There are 121 of these judges, and every solitary one holds his position, his tenure, through the influence and power of corporate capital. The corporations and trusts dictate their appointment. And when they go to the bench, they go, not to serve, the people, but to serve the interests that place them and keep them where they are.
Why, the other day, by a vote of five to four...they declared the child labor law unconstitutional...by a majority of one, the Supreme Court, a body of corporation lawyers, with just one exception, wiped that law from the statute books, and this in our so-called democracy, so that we may continue to grind the flesh and blood and bones of puny little children into profits for the Junkers of Wall Street. And this in a country that boasts of fighting to make the world safe for democracy!
DESPITE THE fact that the purpose of the court is to be a barrier against challenges to the status quo, sometimes the justices can't help but be influenced by the world around them. So when people in society at large have mobilized to wage a challenge to injustice, the court can be pressured to respond.
When African American students sat in at lunch counters in the segregated South and when thousands more took up the fight for civil rights, it had an impact on public opinion at large--and on the Supreme Court.
The antiwar, Black Power, women's and gay movements of the 1970s had an impact on the way society at large began to view the ideas of liberation and justice--and this had an impact on the Supreme Court's decisions, too, as the justices ruled in favor of legal abortion and suspending the death penalty.
It's definitely the case that we can't rely on a Supreme Court justice to do the right and just thing--any more than you can rely on a member of Congress or the president or a corporate board. So we have to follow the same recipe we use when we deal with any of these esteemed bodies.

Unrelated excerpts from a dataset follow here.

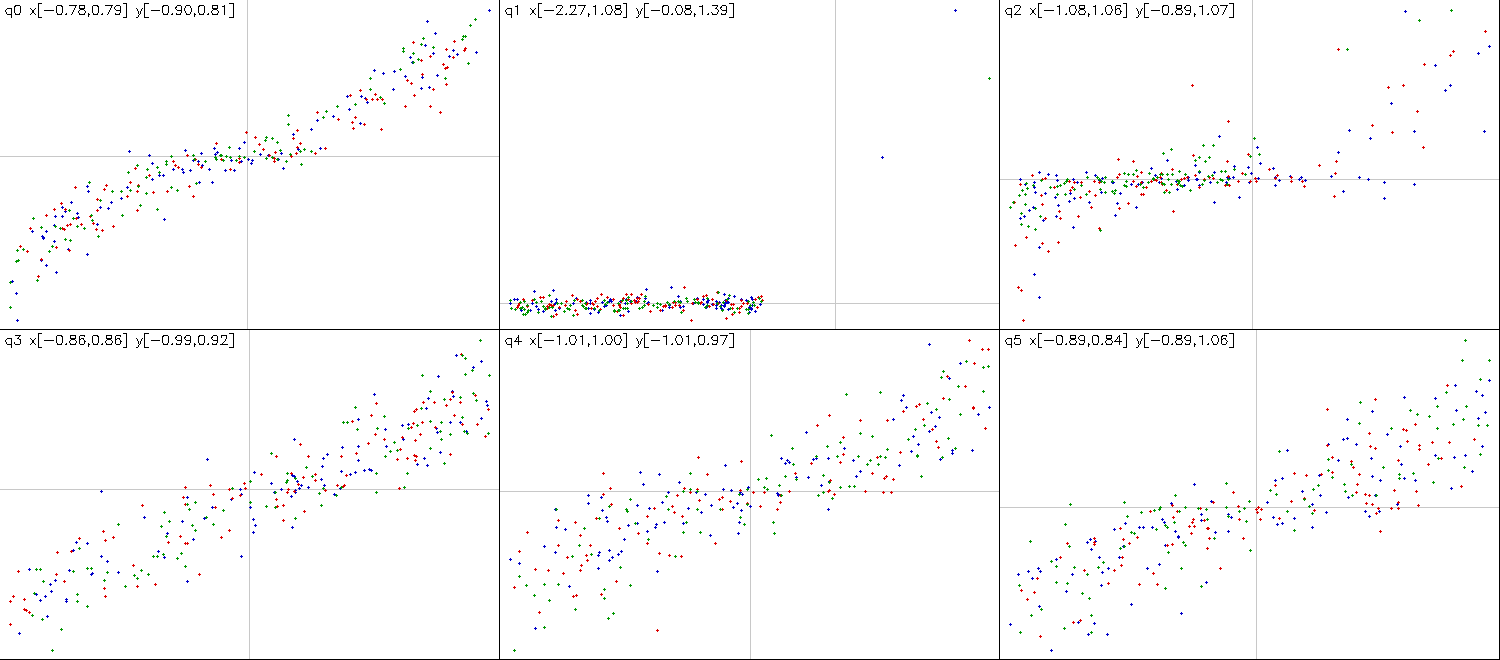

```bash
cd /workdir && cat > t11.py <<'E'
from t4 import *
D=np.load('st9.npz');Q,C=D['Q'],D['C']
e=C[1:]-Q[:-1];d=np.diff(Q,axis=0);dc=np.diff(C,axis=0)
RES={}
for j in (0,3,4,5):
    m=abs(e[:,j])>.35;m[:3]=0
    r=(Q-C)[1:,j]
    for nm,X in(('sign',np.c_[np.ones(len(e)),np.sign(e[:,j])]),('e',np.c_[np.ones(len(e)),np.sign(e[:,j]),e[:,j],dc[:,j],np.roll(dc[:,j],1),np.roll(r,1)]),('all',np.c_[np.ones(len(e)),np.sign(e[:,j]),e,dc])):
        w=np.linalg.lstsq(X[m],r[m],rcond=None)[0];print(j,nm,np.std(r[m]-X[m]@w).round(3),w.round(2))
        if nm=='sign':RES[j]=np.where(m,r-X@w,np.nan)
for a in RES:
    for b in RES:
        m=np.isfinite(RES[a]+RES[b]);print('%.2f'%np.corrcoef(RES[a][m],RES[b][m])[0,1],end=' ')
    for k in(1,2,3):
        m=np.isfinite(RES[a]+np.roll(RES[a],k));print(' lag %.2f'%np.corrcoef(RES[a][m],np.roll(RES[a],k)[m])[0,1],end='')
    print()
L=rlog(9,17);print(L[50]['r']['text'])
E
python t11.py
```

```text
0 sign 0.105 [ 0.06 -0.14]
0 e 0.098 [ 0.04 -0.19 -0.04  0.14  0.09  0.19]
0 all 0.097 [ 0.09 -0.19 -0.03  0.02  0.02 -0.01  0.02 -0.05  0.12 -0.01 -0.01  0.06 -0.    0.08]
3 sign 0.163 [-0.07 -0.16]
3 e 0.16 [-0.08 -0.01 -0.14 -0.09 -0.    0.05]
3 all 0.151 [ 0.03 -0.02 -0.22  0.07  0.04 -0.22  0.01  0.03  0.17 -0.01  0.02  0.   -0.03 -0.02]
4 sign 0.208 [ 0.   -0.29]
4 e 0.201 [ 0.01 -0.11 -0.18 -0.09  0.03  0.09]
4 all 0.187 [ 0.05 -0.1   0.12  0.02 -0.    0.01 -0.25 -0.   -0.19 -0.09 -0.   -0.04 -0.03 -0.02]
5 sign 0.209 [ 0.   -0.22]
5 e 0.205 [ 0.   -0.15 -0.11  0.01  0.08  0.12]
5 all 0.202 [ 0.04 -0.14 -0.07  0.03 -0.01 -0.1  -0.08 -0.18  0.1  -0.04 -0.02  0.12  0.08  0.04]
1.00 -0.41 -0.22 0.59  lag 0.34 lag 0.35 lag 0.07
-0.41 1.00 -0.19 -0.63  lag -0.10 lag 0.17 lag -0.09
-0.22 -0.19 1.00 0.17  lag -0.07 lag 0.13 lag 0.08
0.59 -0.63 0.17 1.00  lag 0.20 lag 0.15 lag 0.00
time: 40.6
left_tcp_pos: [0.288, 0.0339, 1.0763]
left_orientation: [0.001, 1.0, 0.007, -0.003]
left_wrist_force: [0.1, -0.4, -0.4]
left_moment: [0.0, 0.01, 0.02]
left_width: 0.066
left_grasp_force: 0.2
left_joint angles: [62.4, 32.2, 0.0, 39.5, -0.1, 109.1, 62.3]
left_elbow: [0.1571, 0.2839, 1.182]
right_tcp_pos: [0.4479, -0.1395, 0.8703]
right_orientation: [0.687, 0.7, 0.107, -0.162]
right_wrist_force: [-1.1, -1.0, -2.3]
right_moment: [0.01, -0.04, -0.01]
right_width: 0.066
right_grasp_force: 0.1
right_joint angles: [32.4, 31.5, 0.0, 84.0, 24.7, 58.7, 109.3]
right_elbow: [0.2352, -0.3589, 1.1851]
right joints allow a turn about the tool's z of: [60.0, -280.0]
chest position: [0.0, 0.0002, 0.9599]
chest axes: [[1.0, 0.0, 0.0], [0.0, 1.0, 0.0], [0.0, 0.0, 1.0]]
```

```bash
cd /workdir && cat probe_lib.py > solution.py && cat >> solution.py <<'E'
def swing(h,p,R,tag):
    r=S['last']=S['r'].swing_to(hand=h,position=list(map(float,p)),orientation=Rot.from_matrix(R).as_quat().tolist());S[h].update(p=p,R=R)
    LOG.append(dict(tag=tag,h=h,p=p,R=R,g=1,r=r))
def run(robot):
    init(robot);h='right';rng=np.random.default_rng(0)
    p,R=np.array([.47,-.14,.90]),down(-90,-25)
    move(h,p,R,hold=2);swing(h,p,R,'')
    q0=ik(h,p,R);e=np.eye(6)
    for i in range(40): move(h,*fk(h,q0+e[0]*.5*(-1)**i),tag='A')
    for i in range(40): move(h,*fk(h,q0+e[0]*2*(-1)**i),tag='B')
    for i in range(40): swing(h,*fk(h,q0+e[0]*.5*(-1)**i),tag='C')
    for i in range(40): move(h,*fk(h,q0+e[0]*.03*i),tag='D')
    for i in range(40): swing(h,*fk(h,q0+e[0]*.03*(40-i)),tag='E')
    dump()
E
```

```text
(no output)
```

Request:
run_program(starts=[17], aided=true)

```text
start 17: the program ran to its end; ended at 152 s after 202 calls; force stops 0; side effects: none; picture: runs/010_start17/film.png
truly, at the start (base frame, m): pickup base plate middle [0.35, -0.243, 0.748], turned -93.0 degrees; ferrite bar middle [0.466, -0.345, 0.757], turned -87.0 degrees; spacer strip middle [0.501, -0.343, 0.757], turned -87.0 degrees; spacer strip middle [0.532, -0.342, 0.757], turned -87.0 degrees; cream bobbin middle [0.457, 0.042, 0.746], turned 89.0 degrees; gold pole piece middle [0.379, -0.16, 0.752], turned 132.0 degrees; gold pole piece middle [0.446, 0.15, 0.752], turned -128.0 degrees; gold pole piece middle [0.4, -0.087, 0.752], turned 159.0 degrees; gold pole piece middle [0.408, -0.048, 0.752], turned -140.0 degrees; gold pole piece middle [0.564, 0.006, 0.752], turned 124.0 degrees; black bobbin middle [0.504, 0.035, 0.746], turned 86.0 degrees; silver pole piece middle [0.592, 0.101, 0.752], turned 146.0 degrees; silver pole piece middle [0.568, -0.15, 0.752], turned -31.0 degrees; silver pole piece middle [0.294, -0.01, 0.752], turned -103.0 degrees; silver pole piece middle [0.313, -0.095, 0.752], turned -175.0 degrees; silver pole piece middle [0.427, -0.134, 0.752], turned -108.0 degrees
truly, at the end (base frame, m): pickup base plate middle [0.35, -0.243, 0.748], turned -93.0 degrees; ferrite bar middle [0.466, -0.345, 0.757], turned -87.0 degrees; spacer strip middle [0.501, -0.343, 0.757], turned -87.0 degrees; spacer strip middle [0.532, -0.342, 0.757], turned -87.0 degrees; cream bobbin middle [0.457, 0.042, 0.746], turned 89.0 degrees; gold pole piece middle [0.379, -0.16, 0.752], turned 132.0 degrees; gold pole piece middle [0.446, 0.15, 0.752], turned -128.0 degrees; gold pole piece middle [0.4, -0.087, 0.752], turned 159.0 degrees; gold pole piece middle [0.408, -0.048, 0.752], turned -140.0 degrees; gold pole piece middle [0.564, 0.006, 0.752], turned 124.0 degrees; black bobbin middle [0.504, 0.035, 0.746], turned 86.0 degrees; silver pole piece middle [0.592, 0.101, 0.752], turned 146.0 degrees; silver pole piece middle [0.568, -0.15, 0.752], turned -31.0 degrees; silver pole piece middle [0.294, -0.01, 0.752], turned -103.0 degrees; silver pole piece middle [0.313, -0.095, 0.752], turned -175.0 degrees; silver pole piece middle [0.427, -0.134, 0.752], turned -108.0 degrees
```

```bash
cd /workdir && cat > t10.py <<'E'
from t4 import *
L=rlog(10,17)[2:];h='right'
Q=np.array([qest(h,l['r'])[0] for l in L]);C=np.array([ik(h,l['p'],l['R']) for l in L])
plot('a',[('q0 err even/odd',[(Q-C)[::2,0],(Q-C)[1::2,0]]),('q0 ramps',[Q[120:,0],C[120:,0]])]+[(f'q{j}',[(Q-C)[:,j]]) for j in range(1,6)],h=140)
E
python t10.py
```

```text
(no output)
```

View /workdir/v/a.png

1. Organize ourselves. 2. Protest to apply the pressure needed to win our demands. 3. Repeat, until we win.
More than that, the protest actions we organize have the potential to make an impact not just on the justices on high, but on the world we live in--a world that is rarely touched by the high and mighty justices of the Supreme Court.
The grand ideals of freedom and democracy that the Supreme Court is supposed to uphold are a universe away when a cop is racially profiling a driver, or when an employer is firing a worker, or when the president is ordering troops to occupy another country.
For a class on "Law and Justice in America" in the 1970s, radical historian and activist Howard Zinn sent his Boston University students into the neighborhoods to investigate and compare "the realities of justice against the word of law."
In an article for the Civil Liberties Review, Zinn reported on what they found:
Our actual freedom is determined not by the Constitution or the Court, but by the power the policeman has over us on the street or that of the local judge behind him; by the authority of our employers; by the power of teachers, principals, university presidents and boards of trustees if we are students...by the welfare bureaucracy if we are poor; by prison guard if we are in jail; by landlords if we are tenants...
Over the last four years, my students, checking formal constitutional rights against the realities of everyday life in the Boston area, found these formal rights meaningless.
When we protest and defy unjust laws--like those that criminalize undocumented immigrants or bar LGBT people from having the rights of married people--we have the power to push these laws back and defeat them. And we have the power to defeat the unjust and discriminatory ideas behind these laws.
As Zinn concluded, "Lacking traditional forms of power and wealth, we can only create a force out of what we have: our assembled selves, our ability to withhold our labor, to withdraw our compliance, to take hold cooperatively of the resources at hand."